= Gabriel Daniel =

French historian (1649–1728)

Gabriel Daniel (8 February 1649 – 23 June 1728) was a French Jesuit historian.

==Biography==

Born in Rouen, he was educated by the Jesuits, entered the order at the age of eighteen, and became superior at Paris.

==Works==

He is best known by his Histoire de France depuis l'établissement de la monarchie française (first complete edition, 1713), which was republished in 1720, 1721, 1725, 1742, and (the last edition, with notes by Henri Griffet) 1755–1760. Daniel published an abridgment in 1724 (English trans., 1726), and another abridgment was published by Dorival in 1751.

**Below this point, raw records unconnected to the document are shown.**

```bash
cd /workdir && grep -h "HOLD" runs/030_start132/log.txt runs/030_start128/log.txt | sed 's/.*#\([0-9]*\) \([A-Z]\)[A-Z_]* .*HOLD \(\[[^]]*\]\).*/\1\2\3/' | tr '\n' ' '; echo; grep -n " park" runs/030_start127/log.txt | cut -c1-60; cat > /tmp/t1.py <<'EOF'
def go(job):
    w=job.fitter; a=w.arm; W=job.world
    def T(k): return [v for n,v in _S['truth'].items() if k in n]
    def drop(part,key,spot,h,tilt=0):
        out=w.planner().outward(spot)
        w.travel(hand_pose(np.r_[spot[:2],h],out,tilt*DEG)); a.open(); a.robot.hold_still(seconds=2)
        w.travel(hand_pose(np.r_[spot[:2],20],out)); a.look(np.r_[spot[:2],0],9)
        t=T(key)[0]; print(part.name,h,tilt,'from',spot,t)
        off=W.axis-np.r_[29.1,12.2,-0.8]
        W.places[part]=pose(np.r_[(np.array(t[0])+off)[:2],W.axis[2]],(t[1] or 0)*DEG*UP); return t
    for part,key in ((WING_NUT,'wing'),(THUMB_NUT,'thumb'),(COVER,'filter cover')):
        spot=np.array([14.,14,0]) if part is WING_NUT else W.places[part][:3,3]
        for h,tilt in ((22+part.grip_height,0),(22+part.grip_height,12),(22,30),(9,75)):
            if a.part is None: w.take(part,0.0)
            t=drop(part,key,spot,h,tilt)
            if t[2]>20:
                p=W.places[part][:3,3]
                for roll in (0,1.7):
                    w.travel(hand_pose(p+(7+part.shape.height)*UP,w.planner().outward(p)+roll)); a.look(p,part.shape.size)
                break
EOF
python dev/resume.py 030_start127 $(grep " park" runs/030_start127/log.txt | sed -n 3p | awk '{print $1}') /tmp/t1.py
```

Though full of prejudices which affect his accuracy, Daniel had the advantage of consulting valuable original sources. His Histoire de la milice française, etc. (1721) is considered superior to his Histoire de France. Daniel also wrote a reply to Pascal's Provincial Letters, entitled Entretiens de Cléanthe et d'Eudoxe sur les lettres au provincial (1694); two treatises on Descartes's theory as to the intelligence of the lower animals, and other works.

Daniel's work Voyage du Monde de Descartes has been noted as an early example of science fiction, as the text takes the form of a narrative exploration of Cartesian philosophy, metaphorically conceived as a voyage, with the last section detailing the protagonists' journey to a third heaven to explore Descartes's theory of vortices.